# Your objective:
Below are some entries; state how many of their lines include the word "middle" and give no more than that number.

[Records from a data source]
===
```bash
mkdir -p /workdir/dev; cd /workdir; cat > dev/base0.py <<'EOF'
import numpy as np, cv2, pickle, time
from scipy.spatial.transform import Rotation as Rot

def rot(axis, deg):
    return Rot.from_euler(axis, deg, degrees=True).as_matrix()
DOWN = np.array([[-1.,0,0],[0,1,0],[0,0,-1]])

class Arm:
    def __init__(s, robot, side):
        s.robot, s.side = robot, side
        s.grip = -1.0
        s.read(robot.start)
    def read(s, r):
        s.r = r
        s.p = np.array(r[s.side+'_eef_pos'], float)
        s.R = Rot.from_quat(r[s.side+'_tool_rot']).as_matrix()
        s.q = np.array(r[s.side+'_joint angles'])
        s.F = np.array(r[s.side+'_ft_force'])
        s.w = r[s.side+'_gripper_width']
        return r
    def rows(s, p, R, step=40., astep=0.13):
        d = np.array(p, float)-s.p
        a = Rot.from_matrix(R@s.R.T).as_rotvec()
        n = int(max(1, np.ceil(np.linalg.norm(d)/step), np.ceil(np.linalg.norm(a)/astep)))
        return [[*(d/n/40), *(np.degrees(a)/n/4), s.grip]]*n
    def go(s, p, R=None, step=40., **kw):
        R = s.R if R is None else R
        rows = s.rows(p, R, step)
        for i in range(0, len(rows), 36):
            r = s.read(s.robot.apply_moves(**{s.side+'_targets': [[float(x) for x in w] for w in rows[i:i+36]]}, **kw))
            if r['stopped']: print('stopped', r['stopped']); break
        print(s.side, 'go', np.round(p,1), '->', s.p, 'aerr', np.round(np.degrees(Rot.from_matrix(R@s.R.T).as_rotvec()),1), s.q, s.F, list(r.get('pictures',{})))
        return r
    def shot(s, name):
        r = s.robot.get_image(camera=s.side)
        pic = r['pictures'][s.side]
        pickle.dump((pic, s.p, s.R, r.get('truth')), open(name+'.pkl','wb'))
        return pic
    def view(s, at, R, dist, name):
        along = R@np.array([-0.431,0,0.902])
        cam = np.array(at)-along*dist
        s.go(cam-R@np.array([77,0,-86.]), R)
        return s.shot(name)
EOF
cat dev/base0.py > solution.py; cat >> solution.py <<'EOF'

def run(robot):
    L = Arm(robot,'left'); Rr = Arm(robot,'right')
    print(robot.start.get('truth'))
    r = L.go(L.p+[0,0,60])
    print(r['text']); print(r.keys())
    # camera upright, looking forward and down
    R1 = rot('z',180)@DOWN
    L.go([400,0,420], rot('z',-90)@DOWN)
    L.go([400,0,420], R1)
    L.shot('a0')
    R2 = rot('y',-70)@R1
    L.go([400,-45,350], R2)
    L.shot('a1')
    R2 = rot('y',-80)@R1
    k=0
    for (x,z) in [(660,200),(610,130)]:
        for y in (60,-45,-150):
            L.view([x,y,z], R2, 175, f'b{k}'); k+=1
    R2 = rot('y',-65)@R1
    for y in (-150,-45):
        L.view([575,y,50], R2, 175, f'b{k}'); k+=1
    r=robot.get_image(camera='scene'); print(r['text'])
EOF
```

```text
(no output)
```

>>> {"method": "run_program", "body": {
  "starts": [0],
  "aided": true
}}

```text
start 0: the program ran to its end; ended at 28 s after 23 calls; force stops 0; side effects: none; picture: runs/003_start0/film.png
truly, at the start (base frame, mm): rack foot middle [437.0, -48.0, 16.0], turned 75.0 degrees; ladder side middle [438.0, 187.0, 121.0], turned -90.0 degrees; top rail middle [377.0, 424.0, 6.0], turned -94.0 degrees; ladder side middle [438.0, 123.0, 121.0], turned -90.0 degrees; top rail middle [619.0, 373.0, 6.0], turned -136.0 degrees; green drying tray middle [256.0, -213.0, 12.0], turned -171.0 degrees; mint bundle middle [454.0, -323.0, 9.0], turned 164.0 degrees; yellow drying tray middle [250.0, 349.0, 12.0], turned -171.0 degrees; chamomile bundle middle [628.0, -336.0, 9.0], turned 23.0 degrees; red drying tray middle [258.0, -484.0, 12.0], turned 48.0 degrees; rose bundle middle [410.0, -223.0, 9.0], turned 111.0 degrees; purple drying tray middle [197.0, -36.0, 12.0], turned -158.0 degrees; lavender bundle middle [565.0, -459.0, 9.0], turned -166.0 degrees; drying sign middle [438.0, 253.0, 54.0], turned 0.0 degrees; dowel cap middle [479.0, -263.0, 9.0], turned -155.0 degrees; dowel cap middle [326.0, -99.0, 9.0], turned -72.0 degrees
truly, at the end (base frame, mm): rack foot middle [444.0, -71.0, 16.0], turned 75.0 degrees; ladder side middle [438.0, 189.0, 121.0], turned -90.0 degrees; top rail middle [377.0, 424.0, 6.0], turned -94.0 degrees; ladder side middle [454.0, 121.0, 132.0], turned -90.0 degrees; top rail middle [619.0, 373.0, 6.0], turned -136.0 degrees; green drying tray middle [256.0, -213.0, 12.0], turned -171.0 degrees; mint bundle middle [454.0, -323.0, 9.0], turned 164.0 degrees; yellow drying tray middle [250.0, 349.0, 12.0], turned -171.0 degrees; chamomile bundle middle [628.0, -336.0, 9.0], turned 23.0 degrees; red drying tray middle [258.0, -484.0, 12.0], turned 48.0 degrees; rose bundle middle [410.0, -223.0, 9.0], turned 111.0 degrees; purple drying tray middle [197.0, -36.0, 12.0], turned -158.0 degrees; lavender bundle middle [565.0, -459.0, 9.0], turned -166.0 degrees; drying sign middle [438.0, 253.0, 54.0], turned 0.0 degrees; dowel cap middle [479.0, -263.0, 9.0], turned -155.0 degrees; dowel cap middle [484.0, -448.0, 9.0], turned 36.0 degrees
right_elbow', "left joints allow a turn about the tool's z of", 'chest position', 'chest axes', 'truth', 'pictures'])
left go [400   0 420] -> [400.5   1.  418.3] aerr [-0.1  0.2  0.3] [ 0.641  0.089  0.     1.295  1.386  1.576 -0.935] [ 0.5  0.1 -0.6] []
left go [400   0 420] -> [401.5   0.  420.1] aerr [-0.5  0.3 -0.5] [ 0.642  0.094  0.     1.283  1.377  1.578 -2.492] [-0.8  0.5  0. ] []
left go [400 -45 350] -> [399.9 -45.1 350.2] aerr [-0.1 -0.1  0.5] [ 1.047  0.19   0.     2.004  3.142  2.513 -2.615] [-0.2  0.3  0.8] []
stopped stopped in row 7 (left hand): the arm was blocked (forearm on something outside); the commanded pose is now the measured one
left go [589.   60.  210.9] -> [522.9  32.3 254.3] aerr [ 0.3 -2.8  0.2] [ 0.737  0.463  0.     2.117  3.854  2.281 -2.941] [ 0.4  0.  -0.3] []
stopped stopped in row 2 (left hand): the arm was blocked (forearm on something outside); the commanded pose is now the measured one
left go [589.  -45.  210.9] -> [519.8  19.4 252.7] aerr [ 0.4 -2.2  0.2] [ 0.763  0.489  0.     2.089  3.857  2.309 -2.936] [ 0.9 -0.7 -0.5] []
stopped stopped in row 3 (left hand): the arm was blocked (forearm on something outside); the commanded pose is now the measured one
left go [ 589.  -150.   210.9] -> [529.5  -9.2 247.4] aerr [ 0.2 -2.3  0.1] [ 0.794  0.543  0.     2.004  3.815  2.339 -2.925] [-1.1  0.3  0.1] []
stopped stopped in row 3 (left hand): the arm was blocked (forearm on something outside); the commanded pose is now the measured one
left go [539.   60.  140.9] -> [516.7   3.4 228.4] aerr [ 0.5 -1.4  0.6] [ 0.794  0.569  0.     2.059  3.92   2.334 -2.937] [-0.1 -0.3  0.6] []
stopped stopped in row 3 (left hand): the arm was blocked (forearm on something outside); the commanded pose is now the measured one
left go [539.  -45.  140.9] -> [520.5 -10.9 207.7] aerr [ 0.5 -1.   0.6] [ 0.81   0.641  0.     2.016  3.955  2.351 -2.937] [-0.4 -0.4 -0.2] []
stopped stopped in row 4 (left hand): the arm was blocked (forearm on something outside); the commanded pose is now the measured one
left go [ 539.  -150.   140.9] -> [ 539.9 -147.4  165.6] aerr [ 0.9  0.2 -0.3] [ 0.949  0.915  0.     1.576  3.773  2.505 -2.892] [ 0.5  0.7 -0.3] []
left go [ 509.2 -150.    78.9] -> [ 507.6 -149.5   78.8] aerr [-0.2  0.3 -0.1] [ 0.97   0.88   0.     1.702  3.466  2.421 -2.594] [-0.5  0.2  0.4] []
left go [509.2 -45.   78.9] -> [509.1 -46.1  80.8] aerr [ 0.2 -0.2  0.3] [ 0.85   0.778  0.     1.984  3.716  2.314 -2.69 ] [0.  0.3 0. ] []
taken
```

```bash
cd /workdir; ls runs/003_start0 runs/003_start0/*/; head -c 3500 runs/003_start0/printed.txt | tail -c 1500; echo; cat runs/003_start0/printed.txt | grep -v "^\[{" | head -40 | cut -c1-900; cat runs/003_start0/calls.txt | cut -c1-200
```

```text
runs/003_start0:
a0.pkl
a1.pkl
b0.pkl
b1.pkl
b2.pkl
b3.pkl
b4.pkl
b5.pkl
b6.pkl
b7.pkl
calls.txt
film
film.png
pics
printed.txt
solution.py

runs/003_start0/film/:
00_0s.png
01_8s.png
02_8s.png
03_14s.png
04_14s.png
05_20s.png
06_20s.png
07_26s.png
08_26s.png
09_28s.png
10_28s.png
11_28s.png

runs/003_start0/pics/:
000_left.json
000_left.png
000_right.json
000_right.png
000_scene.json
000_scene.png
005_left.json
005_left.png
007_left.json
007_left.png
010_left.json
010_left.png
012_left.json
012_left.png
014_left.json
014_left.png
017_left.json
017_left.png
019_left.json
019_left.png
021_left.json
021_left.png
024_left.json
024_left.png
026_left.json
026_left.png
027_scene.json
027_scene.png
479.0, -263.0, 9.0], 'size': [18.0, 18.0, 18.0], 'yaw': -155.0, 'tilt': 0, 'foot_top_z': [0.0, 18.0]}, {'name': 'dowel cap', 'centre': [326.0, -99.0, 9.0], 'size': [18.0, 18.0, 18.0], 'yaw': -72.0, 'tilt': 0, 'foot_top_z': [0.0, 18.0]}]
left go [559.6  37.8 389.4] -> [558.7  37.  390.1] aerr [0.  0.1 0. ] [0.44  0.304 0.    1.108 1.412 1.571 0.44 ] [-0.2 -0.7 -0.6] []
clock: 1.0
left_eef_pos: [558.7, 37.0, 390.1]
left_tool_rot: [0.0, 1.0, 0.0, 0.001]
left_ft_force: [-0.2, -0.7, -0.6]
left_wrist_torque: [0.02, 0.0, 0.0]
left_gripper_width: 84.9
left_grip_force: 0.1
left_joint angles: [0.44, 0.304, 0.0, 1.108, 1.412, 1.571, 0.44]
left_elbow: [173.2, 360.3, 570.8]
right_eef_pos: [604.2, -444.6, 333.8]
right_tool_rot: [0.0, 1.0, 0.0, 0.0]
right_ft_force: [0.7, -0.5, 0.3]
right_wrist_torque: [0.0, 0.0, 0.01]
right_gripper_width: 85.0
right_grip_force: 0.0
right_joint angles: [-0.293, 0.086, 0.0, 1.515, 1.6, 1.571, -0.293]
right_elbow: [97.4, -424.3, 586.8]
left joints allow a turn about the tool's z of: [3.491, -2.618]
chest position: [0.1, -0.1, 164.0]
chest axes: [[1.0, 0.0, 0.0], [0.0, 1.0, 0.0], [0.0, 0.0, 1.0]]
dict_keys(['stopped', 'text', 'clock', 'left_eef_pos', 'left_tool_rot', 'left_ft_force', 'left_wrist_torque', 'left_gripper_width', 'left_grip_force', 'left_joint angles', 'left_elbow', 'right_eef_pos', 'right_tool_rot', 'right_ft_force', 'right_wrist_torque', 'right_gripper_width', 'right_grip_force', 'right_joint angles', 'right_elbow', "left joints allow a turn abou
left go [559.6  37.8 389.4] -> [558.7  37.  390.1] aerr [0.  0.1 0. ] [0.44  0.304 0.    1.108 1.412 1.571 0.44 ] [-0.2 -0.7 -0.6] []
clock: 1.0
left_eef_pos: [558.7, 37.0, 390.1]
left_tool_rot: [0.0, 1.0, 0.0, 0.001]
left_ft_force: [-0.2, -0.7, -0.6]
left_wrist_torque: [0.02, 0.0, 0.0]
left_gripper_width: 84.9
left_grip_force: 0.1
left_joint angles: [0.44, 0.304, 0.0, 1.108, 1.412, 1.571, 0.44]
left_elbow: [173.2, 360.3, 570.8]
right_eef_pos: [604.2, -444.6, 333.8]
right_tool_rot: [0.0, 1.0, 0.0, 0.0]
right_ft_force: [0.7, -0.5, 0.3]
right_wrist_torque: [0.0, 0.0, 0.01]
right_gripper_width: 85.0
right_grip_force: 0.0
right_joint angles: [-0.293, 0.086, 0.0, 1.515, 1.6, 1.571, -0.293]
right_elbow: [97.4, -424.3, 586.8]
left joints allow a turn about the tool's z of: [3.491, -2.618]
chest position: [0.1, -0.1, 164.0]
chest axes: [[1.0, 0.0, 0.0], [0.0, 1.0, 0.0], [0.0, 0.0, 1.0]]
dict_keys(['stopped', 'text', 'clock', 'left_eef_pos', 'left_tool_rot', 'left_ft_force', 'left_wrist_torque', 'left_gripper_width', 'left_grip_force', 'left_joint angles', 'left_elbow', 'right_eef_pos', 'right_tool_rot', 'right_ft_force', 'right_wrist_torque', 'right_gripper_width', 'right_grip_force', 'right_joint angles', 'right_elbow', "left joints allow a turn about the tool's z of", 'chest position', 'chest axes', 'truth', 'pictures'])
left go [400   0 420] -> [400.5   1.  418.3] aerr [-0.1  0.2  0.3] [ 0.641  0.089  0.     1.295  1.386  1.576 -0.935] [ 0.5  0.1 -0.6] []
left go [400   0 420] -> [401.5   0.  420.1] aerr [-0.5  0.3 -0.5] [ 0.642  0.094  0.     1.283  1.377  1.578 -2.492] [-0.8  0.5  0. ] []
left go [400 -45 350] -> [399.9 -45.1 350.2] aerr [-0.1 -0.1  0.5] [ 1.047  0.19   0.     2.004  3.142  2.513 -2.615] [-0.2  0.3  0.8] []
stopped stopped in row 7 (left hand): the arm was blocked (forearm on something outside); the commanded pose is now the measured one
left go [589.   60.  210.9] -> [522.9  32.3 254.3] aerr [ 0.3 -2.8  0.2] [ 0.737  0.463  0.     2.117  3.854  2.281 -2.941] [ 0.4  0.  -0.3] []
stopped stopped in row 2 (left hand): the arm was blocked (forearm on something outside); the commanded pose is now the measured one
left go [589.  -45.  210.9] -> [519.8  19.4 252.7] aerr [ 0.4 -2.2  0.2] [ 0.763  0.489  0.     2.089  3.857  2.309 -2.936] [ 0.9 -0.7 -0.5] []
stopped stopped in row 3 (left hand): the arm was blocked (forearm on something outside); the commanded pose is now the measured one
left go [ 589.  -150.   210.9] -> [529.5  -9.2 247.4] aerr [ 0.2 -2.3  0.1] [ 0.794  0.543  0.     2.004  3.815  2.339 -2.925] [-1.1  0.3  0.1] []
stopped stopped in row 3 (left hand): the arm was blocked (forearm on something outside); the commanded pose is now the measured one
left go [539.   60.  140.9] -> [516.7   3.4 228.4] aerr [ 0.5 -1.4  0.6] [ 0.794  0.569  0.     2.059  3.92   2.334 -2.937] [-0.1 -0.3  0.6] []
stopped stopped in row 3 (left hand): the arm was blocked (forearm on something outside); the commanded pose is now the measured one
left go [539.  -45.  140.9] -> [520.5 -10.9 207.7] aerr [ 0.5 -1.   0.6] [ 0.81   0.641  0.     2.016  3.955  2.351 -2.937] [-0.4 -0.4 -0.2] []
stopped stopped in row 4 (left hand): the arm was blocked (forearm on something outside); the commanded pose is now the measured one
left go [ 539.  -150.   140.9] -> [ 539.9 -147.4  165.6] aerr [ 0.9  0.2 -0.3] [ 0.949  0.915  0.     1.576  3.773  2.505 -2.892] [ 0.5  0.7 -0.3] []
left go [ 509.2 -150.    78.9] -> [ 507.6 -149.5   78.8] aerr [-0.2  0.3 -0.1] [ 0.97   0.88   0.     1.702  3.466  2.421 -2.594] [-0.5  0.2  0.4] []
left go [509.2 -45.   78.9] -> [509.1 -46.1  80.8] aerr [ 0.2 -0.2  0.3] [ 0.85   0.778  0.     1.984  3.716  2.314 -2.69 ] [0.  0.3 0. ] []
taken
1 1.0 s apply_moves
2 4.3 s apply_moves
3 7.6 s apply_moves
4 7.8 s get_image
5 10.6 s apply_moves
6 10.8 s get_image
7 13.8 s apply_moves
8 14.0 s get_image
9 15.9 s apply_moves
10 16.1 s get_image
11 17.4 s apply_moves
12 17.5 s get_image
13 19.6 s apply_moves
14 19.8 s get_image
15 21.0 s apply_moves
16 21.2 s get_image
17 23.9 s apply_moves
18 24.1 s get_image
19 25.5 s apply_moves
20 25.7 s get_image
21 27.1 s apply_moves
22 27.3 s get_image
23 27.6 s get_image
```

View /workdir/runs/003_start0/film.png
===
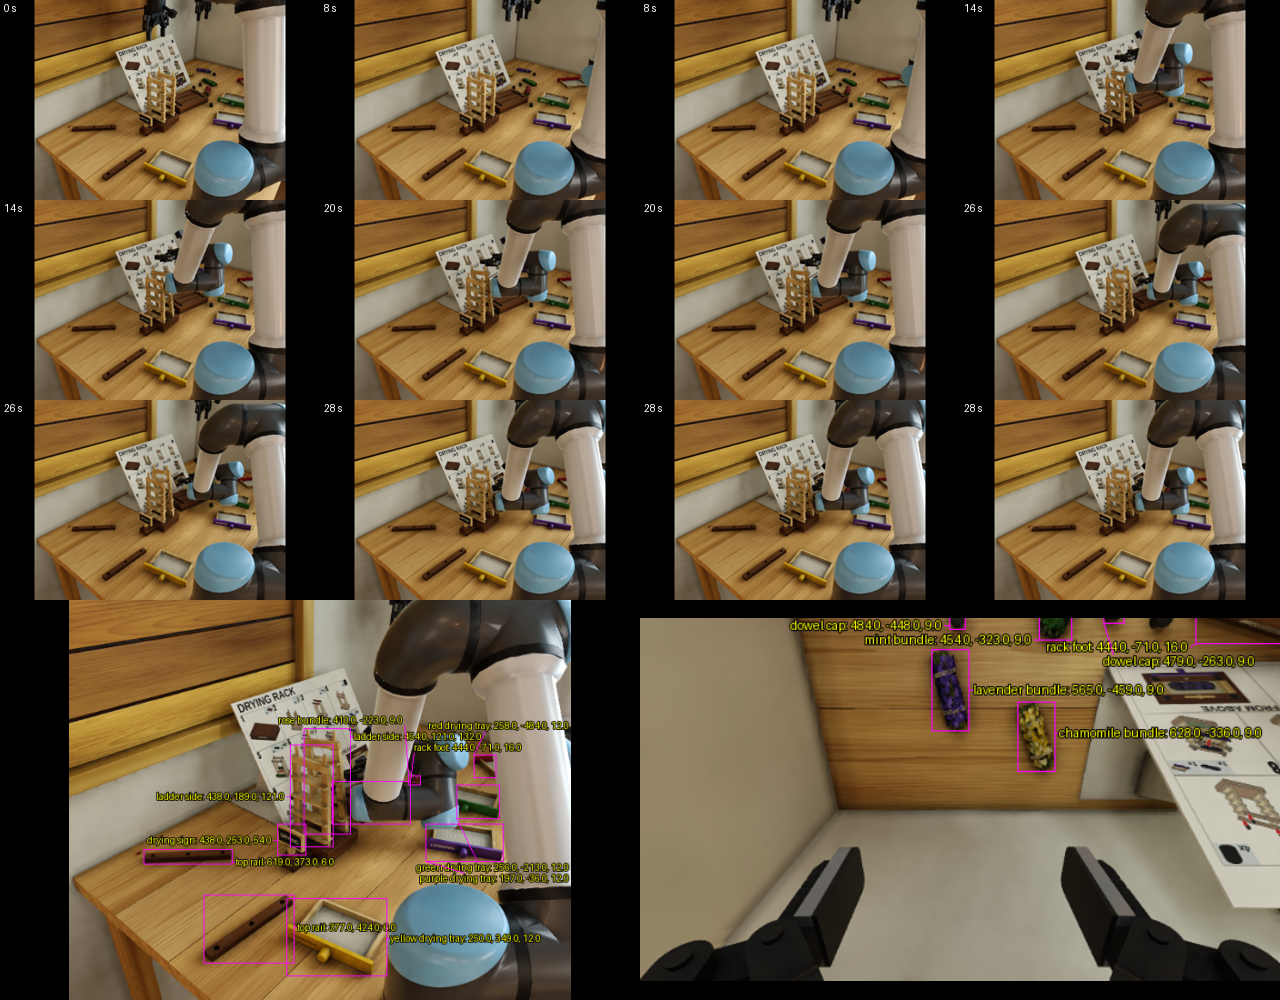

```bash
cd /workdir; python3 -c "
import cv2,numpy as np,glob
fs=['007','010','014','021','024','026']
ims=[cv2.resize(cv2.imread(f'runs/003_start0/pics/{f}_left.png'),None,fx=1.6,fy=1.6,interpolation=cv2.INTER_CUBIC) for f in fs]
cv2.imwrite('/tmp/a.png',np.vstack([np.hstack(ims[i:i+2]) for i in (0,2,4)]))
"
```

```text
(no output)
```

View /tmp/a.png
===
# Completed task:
2